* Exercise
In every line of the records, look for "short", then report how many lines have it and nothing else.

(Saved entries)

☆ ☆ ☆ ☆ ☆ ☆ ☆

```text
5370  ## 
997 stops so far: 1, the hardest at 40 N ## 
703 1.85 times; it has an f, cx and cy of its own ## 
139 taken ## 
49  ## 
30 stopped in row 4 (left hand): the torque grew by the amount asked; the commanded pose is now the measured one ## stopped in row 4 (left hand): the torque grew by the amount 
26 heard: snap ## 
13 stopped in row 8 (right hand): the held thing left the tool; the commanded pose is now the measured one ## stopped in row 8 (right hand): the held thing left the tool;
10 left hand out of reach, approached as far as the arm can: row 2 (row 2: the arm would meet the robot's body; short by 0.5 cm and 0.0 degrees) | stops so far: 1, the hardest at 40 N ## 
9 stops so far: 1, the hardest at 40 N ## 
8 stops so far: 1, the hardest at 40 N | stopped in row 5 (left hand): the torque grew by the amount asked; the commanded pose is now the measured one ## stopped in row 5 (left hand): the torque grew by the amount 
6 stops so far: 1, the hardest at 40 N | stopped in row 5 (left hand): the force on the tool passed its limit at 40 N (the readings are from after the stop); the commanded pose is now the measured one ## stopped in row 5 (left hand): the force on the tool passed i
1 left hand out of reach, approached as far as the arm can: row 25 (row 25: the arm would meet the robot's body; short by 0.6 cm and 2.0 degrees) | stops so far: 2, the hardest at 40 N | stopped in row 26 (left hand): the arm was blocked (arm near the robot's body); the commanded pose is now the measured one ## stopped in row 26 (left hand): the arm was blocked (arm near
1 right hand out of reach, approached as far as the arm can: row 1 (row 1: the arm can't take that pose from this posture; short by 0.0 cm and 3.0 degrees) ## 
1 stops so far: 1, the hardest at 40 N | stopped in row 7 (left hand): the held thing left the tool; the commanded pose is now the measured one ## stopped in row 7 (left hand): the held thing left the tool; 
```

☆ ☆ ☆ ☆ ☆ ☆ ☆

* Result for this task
3